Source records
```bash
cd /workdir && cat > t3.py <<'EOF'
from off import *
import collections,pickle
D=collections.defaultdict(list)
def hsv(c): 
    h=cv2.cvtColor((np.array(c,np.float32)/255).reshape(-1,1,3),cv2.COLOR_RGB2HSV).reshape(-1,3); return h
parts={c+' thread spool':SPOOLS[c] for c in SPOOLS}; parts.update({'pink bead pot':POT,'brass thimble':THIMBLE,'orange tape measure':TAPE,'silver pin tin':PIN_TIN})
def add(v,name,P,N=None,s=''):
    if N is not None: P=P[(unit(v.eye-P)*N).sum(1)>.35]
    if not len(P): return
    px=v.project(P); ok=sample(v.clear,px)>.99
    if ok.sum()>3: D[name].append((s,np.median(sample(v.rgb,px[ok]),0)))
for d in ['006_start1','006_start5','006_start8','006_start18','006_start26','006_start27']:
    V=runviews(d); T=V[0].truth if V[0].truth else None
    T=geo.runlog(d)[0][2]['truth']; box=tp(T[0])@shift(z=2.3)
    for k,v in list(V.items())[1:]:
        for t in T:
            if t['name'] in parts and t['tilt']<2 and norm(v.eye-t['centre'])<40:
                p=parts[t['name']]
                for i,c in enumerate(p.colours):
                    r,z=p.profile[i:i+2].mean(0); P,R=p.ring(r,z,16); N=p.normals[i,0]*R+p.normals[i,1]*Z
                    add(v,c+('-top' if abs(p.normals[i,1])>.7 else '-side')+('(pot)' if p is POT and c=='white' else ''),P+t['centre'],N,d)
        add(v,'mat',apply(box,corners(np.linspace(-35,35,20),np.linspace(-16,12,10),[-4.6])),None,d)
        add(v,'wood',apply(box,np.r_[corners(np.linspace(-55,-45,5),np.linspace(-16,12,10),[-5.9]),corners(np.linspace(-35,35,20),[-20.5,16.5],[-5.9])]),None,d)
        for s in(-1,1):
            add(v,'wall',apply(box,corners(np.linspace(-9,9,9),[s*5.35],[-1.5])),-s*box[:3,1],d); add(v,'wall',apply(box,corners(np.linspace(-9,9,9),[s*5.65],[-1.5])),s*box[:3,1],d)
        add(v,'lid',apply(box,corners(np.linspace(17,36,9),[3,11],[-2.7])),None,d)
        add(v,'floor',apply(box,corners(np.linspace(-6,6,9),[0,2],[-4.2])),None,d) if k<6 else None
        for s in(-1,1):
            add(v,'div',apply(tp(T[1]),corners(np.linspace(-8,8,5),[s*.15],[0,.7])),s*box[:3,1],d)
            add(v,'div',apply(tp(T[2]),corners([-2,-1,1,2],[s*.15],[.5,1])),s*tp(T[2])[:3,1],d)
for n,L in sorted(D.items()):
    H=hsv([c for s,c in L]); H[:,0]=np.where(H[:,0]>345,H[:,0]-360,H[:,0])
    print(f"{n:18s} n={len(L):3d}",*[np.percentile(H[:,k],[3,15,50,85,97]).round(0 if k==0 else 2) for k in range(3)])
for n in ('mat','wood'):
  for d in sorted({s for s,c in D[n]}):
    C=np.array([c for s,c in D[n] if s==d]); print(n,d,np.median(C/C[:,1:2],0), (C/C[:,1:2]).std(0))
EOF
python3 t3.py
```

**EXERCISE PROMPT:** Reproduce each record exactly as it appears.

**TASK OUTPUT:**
```bash
cd /workdir && cat > t3.py <<'EOF'
from off import *
import collections,pickle
D=collections.defaultdict(list)
def hsv(c): 
    h=cv2.cvtColor((np.array(c,np.float32)/255).reshape(-1,1,3),cv2.COLOR_RGB2HSV).reshape(-1,3); return h
parts={c+' thread spool':SPOOLS[c] for c in SPOOLS}; parts.update({'pink bead pot':POT,'brass thimble':THIMBLE,'orange tape measure':TAPE,'silver pin tin':PIN_TIN})
def add(v,name,P,N=None,s=''):
    if N is not None: P=P[(unit(v.eye-P)*N).sum(1)>.35]
    if not len(P): return
    px=v.project(P); ok=sample(v.clear,px)>.99
    if ok.sum()>3: D[name].append((s,np.median(sample(v.rgb,px[ok]),0)))
for d in ['006_start1','006_start5','006_start8','006_start18','006_start26','006_start27']:
    V=runviews(d); T=V[0].truth if V[0].truth else None
    T=geo.runlog(d)[0][2]['truth']; box=tp(T[0])@shift(z=2.3)
    for k,v in list(V.items())[1:]:
        for t in T:
            if t['name'] in parts and t['tilt']<2 and norm(v.eye-t['centre'])<40:
                p=parts[t['name']]
                for i,c in enumerate(p.colours):
                    r,z=p.profile[i:i+2].mean(0); P,R=p.ring(r,z,16); N=p.normals[i,0]*R+p.normals[i,1]*Z
                    add(v,c+('-top' if abs(p.normals[i,1])>.7 else '-side')+('(pot)' if p is POT and c=='white' else ''),P+t['centre'],N,d)
        add(v,'mat',apply(box,corners(np.linspace(-35,35,20),np.linspace(-16,12,10),[-4.6])),None,d)
        add(v,'wood',apply(box,np.r_[corners(np.linspace(-55,-45,5),np.linspace(-16,12,10),[-5.9]),corners(np.linspace(-35,35,20),[-20.5,16.5],[-5.9])]),None,d)
        for s in(-1,1):
            add(v,'wall',apply(box,corners(np.linspace(-9,9,9),[s*5.35],[-1.5])),-s*box[:3,1],d); add(v,'wall',apply(box,corners(np.linspace(-9,9,9),[s*5.65],[-1.5])),s*box[:3,1],d)
        add(v,'lid',apply(box,corners(np.linspace(17,36,9),[3,11],[-2.7])),None,d)
        add(v,'floor',apply(box,corners(np.linspace(-6,6,9),[0,2],[-4.2])),None,d) if k<6 else None
        for s in(-1,1):
            add(v,'div',apply(tp(T[1]),corners(np.linspace(-8,8,5),[s*.15],[0,.7])),s*box[:3,1],d)
            add(v,'div',apply(tp(T[2]),corners([-2,-1,1,2],[s*.15],[.5,1])),s*tp(T[2])[:3,1],d)
for n,L in sorted(D.items()):
    H=hsv([c for s,c in L]); H[:,0]=np.where(H[:,0]>345,H[:,0]-360,H[:,0])
    print(f"{n:18s} n={len(L):3d}",*[np.percentile(H[:,k],[3,15,50,85,97]).round(0 if k==0 else 2) for k in range(3)])
for n in ('mat','wood'):
  for d in sorted({s for s,c in D[n]}):
    C=np.array([c for s,c in D[n] if s==d]); print(n,d,np.median(C/C[:,1:2],0), (C/C[:,1:2]).std(0))
EOF
python3 t3.py
```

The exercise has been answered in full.